Y el último momento lo he vivido junto con los sacerdotes,
los religiosos y las religiosas y los seminaristas, en el Seminario Mayor. Hay
tantos seminaristas… Y esta es una consolación. Ha sido una liturgia de la
Palabra, en la cual se han renovado las promesas de la vida consagrada. En esta
comunidad de hombres y mujeres que han elegido donar la vida a Cristo por el
Reino de Dios, he visto la belleza de la Iglesia en Egipto, y he orado por
todos los cristianos de Oriente Medio, para que, guiados por sus pastores y
acompañados por los consagrados, sean sal y luz en estas tierras, en medio a
estos pueblos. Egipto, para nosotros, ha sido un signo de esperanza, de
refugio, de ayuda. Cuando aquella parte del mundo estaba hambrienta, Jacob, con
sus hijos, se fue allá; luego cuando Jesús fue perseguido, se fue allá. Por
esto, narrarles este viaje, entra en el camino de hablar de la esperanza: para
nosotros Egipto tiene este signo de esperanza sea para la historia, sea para
hoy, para esta fraternidad que acabo de contarles.

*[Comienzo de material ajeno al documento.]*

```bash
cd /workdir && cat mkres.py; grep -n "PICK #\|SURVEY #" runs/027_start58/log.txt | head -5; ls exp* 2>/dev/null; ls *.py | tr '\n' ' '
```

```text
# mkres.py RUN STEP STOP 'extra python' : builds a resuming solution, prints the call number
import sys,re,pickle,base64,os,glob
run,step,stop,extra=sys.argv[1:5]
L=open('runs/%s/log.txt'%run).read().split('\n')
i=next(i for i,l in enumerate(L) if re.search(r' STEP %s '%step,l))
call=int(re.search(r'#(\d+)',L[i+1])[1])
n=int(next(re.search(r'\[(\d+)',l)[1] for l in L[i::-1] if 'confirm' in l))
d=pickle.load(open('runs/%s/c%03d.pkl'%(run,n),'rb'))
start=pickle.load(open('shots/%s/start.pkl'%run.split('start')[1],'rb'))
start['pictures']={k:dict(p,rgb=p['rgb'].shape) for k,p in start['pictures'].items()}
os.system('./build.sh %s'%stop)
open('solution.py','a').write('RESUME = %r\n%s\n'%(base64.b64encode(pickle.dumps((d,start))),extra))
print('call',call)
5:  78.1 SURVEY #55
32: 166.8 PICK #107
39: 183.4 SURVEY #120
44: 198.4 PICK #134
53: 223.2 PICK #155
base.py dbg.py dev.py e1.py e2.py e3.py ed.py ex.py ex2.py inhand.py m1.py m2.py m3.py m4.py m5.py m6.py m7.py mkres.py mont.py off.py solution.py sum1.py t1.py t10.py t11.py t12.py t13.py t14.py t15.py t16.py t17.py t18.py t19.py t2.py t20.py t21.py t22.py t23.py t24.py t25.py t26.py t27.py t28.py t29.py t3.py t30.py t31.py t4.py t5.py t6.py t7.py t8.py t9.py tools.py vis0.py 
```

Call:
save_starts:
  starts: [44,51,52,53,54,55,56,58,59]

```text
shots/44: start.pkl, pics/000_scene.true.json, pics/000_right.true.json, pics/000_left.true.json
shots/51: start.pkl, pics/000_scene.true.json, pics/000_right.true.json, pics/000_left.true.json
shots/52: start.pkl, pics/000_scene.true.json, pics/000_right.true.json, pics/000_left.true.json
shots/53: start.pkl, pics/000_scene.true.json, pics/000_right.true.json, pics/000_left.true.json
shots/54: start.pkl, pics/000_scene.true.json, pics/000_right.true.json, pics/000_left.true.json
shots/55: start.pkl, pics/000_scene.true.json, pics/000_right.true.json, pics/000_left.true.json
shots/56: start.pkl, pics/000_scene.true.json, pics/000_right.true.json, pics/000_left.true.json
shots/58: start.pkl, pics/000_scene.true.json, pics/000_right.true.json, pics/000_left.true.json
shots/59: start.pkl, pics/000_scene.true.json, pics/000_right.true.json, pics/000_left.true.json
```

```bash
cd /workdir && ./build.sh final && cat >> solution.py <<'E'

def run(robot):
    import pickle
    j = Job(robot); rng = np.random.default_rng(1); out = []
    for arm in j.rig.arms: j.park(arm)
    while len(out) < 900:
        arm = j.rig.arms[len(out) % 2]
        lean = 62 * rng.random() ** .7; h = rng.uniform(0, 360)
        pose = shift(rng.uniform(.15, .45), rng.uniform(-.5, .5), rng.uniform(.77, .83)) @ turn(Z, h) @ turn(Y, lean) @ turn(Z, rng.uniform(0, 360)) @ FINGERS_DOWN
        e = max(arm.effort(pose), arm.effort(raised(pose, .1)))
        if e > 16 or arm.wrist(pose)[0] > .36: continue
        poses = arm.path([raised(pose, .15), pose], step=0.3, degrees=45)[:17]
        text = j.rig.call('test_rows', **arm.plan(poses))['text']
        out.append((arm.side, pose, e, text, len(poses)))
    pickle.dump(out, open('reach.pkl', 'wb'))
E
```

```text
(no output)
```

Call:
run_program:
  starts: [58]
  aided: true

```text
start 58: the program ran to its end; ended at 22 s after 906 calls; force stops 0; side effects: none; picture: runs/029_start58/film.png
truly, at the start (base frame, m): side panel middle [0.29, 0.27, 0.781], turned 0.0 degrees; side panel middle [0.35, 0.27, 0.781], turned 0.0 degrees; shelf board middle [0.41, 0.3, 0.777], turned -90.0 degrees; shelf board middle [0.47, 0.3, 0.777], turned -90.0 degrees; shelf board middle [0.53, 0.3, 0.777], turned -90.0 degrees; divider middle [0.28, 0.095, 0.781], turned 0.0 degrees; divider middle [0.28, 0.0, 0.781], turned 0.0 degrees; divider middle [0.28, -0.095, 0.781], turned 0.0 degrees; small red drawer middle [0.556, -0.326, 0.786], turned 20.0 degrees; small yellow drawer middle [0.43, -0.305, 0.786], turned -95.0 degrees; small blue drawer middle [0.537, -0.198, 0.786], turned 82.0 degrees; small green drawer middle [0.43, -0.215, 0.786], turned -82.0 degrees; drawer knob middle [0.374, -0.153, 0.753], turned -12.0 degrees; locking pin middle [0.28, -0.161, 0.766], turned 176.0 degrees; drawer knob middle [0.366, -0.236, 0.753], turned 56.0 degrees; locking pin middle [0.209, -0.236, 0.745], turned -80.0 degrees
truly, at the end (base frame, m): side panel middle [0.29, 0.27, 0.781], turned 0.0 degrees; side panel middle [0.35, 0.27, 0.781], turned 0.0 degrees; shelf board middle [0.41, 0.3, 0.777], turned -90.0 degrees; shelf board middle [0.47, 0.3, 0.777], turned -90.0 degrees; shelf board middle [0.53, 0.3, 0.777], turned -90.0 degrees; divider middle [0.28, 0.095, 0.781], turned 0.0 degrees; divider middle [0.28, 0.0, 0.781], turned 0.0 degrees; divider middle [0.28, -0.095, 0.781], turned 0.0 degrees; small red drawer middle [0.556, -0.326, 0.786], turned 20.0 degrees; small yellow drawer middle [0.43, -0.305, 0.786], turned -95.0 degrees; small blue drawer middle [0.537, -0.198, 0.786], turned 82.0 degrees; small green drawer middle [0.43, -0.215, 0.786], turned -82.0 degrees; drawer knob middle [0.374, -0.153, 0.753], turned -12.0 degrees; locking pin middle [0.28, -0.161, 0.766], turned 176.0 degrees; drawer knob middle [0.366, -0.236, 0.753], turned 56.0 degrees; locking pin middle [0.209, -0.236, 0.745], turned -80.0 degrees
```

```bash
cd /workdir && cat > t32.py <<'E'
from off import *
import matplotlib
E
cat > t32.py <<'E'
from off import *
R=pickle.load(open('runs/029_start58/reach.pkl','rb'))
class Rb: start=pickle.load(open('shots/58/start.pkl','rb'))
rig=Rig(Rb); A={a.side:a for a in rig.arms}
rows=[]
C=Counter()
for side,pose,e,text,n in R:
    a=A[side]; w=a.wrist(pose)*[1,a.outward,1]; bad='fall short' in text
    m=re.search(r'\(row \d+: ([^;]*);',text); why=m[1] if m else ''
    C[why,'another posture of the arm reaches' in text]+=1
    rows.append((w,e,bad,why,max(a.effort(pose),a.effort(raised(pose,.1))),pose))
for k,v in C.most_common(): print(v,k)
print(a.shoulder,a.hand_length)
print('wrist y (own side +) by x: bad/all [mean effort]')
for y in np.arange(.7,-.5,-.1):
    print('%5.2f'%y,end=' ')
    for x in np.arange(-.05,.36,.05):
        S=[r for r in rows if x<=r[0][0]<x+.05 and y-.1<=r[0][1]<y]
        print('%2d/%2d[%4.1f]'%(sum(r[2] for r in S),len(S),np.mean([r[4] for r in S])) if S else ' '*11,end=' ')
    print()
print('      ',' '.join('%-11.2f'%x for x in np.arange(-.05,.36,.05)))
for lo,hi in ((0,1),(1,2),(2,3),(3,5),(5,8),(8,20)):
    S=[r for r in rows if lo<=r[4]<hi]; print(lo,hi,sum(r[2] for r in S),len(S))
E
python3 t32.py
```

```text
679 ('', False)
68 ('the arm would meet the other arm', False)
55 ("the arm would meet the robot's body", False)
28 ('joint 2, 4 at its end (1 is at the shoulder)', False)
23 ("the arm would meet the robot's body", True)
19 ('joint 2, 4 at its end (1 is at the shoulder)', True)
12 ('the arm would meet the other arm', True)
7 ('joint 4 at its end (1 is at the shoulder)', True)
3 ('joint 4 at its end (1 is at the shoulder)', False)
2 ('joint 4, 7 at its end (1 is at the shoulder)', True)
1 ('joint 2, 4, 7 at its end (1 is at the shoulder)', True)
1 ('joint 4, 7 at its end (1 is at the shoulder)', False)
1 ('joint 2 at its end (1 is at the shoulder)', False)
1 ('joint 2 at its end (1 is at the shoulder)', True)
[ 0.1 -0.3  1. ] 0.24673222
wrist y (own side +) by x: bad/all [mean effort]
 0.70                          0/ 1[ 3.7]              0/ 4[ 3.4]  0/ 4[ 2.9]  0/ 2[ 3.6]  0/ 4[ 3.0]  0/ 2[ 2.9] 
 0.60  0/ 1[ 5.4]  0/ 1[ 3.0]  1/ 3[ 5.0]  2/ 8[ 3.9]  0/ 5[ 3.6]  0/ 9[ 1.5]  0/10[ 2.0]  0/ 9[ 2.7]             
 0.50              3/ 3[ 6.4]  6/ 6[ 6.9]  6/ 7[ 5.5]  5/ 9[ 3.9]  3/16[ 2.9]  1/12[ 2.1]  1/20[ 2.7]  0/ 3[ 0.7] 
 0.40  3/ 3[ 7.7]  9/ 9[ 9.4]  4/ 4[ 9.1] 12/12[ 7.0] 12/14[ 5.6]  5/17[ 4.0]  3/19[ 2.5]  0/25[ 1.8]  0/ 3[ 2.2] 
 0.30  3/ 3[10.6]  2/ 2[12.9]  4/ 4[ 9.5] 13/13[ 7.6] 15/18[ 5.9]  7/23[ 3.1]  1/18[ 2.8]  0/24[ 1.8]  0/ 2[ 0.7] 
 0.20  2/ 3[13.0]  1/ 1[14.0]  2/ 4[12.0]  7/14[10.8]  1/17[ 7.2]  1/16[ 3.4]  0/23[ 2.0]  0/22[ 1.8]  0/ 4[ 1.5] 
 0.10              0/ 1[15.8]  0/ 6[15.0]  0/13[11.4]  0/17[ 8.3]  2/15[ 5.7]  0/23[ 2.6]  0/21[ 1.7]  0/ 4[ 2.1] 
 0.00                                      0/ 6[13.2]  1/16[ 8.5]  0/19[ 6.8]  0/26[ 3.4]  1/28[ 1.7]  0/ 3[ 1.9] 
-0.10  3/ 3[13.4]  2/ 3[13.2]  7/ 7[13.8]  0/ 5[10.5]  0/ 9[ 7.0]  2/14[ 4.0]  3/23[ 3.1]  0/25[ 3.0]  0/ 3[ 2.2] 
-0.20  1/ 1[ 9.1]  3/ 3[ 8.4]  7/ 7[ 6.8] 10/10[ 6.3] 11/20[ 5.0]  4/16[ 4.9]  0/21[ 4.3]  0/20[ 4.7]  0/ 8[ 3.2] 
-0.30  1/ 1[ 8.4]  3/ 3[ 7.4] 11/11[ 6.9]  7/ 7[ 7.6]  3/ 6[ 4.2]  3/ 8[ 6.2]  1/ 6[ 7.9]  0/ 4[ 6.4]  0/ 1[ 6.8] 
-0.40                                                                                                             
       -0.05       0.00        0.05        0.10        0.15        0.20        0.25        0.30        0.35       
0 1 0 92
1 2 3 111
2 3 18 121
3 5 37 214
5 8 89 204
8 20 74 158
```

Agradezco nuevamente a quienes han hecho posible este Viaje y
a cuantos de diversos modos han dado su aporte, especialmente a tantas personas
que han ofrecido sus oraciones y sus sufrimientos. La Santa Familia de Nazaret,
que emigró a las orillas del Nilo para huir de la violencia de Herodes, bendiga
y proteja siempre al pueblo egipcio y lo guie en la vía de la prosperidad, de
la fraternidad y de la paz. Gracias.